When we eat or drink, we don’t just experience taste, but rather a ‘flavour’. This taste experience arises from a combination of taste and smell, where aromas from food reach the nose via the oral cavity, known as retronasal odour. Researchers at Karolinska Institutet have now shown that the brain integrates these signals earlier than previously thought – already in the insula, a brain region known as the taste cortex – before the signals reach the frontal cortex, which controls our emotions and behaviour.
“We saw that the taste cortex reacts to taste-associated aromas as if they were real tastes,” explains lead author Putu Agus Khorisantono, researcher at the Department of Clinical Neuroscience, Karolinska Institutet. “The finding provides a possible explanation for why we sometimes experience taste from smell alone, for example in flavoured waters. This underscores how strongly odours and tastes work together to make food pleasurable, potentially inducing craving and encouraging overeating of certain foods.”
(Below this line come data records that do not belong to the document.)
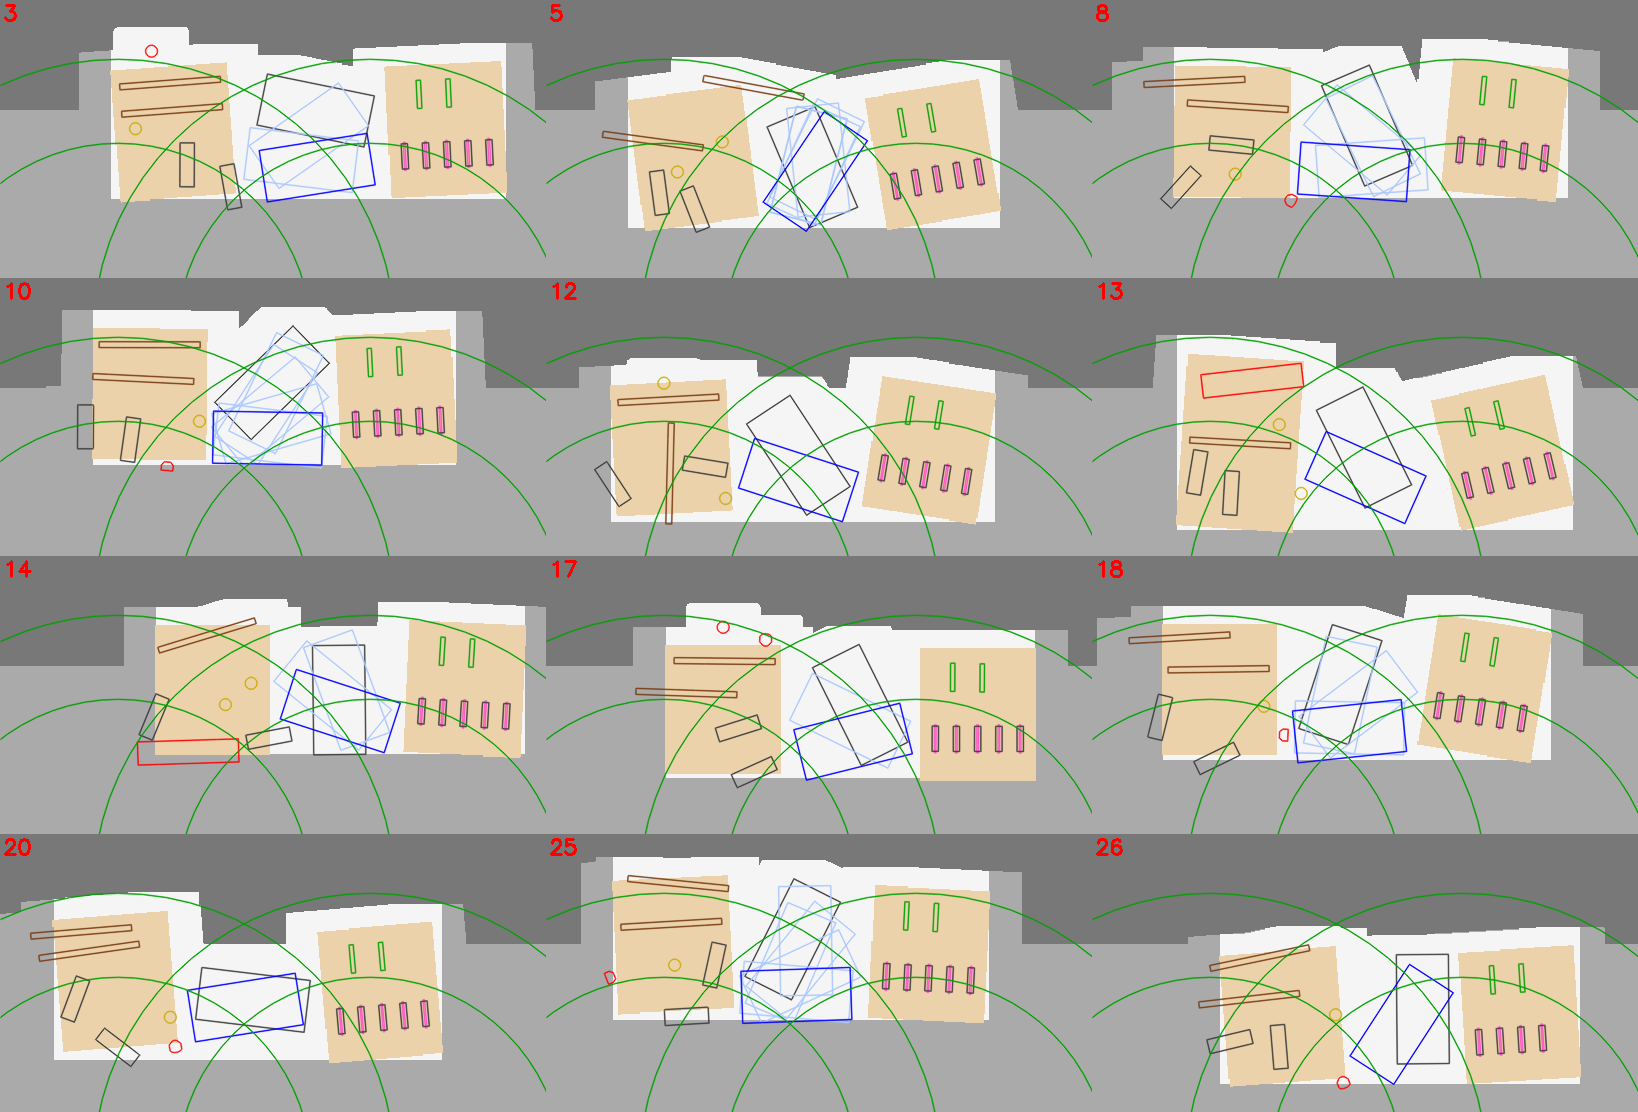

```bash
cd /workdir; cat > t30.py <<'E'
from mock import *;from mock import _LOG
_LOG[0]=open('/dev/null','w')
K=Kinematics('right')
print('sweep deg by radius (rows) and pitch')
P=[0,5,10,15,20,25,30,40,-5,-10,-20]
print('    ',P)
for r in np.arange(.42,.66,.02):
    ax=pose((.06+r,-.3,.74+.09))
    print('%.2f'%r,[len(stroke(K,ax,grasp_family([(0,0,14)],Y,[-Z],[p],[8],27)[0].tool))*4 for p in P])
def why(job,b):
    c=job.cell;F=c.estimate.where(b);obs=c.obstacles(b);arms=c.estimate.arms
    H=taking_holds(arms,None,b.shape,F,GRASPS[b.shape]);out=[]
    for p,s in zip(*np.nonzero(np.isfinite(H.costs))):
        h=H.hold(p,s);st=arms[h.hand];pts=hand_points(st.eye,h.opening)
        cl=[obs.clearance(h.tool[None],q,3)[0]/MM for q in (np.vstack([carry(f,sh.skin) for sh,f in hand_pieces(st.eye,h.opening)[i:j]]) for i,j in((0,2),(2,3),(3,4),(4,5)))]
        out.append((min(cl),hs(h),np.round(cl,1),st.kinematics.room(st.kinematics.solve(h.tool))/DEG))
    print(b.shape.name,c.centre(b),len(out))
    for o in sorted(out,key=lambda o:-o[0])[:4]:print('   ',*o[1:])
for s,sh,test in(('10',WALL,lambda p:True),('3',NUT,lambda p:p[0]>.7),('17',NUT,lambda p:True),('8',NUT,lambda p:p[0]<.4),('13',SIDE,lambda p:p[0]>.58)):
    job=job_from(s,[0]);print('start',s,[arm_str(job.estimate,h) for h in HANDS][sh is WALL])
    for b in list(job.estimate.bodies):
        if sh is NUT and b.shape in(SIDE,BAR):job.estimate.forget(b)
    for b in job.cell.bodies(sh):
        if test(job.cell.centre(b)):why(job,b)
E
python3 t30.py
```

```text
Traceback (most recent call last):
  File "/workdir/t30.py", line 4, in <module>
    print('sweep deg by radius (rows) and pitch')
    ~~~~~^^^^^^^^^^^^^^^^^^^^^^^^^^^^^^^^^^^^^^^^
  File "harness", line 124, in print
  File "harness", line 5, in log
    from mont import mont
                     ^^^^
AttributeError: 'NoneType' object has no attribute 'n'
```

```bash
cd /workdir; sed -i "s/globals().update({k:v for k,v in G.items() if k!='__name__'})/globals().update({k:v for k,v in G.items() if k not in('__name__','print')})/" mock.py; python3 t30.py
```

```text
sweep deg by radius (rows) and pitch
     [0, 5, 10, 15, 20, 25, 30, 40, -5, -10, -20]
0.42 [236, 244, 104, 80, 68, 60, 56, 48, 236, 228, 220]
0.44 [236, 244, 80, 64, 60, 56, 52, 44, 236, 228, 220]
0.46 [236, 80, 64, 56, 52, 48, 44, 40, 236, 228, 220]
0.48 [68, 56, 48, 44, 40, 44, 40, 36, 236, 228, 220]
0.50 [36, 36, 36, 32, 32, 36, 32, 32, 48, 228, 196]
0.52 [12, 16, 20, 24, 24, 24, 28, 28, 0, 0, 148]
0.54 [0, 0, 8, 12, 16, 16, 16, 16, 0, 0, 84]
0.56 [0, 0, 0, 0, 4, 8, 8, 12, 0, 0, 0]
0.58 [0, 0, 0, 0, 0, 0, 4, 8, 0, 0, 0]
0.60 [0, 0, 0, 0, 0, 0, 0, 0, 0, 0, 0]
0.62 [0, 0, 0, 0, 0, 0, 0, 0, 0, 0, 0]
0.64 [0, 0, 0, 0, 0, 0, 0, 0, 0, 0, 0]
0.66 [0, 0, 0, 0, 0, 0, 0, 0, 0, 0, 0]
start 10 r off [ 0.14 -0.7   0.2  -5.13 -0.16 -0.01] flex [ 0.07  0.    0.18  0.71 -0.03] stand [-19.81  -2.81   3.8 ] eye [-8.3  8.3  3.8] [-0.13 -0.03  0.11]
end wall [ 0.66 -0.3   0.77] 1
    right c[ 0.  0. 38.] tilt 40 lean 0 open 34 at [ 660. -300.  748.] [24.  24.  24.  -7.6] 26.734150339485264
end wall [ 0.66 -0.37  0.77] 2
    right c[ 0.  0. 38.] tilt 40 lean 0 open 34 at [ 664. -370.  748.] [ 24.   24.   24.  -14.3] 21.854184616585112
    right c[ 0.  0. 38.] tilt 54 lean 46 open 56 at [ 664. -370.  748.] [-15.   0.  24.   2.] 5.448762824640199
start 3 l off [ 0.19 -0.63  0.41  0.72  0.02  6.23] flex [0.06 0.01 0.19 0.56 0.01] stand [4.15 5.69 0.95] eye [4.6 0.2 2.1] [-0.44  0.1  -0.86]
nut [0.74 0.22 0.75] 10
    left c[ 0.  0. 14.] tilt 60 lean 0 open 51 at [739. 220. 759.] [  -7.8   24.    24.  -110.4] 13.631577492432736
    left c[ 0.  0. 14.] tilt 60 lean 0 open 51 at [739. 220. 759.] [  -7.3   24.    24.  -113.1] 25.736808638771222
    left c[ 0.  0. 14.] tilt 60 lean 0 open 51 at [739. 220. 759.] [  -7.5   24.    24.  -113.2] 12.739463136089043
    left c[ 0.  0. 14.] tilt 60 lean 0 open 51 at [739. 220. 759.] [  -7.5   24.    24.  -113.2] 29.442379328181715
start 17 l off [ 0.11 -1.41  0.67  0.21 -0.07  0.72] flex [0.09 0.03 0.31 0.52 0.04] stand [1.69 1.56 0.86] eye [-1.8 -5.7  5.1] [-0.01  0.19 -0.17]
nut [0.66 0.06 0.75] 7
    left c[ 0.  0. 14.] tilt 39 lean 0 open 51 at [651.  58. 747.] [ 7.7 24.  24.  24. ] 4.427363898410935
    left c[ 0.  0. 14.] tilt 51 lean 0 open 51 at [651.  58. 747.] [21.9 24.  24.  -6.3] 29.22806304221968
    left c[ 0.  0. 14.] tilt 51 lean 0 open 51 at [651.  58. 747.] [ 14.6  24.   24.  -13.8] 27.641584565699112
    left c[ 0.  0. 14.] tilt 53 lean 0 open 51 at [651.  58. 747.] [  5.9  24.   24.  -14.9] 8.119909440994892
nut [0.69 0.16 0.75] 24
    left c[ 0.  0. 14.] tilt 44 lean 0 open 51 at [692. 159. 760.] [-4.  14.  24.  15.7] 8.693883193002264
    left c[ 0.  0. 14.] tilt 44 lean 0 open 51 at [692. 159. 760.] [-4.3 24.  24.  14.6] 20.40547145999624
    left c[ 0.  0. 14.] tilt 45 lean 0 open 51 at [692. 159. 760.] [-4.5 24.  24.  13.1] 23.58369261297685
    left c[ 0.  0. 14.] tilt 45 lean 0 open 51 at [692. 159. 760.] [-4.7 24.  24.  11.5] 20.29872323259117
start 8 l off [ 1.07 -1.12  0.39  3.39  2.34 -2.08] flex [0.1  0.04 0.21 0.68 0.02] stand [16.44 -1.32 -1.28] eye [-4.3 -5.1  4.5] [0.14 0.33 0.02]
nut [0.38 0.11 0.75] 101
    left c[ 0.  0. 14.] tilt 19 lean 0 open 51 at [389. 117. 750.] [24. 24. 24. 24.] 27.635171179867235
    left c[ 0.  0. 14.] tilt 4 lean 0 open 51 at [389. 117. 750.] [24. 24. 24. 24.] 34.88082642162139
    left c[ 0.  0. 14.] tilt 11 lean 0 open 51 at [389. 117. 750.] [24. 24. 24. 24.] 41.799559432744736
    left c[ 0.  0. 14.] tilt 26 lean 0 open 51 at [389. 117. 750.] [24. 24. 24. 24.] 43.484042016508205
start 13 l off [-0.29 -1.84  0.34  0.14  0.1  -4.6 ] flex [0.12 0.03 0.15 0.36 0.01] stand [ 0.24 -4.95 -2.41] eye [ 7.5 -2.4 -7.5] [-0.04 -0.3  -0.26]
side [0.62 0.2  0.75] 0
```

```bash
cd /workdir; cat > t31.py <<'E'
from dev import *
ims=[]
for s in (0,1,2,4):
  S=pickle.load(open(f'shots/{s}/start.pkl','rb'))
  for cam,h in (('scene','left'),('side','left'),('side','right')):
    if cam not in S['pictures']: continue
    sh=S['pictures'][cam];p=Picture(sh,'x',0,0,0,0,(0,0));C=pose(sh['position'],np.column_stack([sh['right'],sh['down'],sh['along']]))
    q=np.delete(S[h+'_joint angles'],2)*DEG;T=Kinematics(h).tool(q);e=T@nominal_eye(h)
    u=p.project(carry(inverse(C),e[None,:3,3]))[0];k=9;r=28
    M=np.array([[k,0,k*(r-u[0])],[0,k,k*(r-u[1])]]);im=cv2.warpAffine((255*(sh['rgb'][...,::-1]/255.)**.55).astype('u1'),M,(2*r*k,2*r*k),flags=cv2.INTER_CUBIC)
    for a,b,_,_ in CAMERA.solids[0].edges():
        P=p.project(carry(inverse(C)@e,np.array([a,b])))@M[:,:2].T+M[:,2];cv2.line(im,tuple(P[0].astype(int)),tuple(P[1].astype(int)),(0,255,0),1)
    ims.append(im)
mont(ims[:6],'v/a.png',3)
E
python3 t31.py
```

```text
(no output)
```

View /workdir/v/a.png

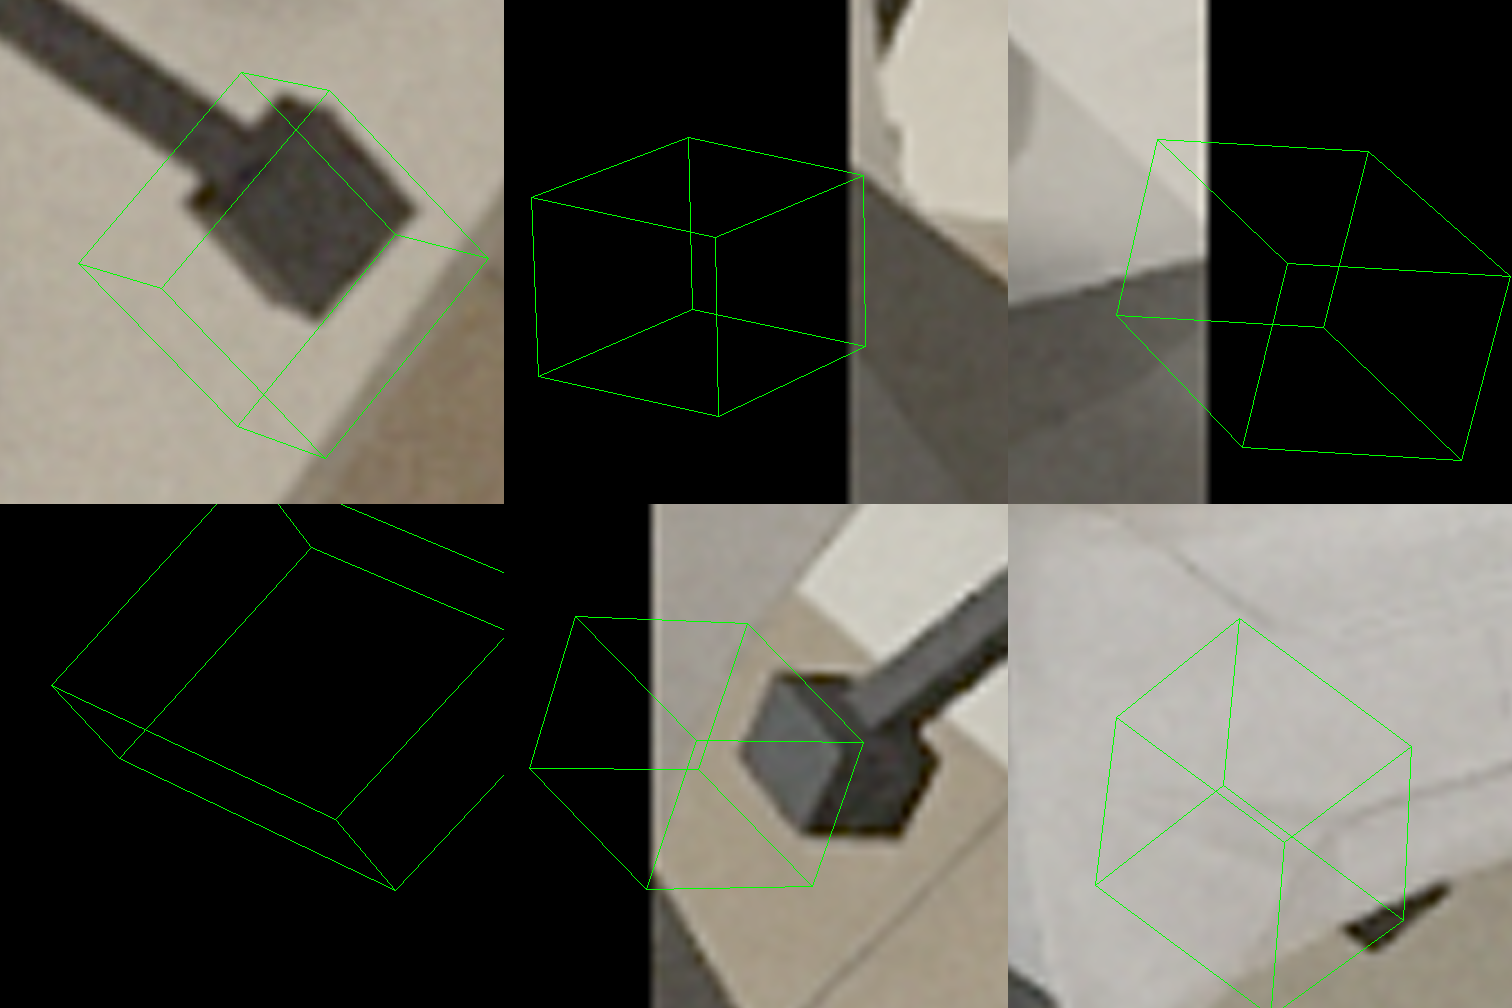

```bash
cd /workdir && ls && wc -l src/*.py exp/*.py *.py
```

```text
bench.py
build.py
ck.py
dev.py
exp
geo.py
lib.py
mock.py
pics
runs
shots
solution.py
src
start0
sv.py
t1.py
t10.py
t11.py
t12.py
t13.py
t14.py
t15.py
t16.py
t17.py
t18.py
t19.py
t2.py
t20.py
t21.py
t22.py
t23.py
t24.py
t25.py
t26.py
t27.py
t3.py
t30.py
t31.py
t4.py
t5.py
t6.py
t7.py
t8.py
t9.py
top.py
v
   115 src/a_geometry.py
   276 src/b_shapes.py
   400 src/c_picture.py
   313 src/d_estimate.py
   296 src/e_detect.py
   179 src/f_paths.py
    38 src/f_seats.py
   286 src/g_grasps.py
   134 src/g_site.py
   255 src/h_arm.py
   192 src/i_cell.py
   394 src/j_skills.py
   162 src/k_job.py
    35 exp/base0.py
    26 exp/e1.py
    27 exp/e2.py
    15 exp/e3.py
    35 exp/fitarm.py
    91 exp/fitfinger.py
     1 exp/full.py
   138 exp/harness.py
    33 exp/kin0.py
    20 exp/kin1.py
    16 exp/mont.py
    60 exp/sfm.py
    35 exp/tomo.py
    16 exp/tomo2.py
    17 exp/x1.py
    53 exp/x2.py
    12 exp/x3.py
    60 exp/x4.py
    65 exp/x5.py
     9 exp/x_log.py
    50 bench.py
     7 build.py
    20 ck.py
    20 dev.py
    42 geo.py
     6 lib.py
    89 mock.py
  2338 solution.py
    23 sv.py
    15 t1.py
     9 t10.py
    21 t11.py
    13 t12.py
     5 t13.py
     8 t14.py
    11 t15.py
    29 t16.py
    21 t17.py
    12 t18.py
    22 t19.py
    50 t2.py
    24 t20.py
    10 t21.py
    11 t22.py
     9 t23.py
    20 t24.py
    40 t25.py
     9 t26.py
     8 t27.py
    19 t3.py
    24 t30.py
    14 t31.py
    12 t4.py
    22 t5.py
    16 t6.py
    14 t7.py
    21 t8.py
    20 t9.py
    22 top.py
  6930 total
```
The study involved 25 healthy adults who were first taught to recognise both a sweet taste and a savoury taste through combinations of taste and smell. This was followed by two brain imaging sessions using functional magnetic resonance imaging (fMRI), in which the participants were given either a tasteless aroma or a taste without smell. The researchers trained an algorithm to recognise patterns in brain activity for sweet and savoury tastes, and then tested whether the same patterns could be identified when the participants were only given aromas.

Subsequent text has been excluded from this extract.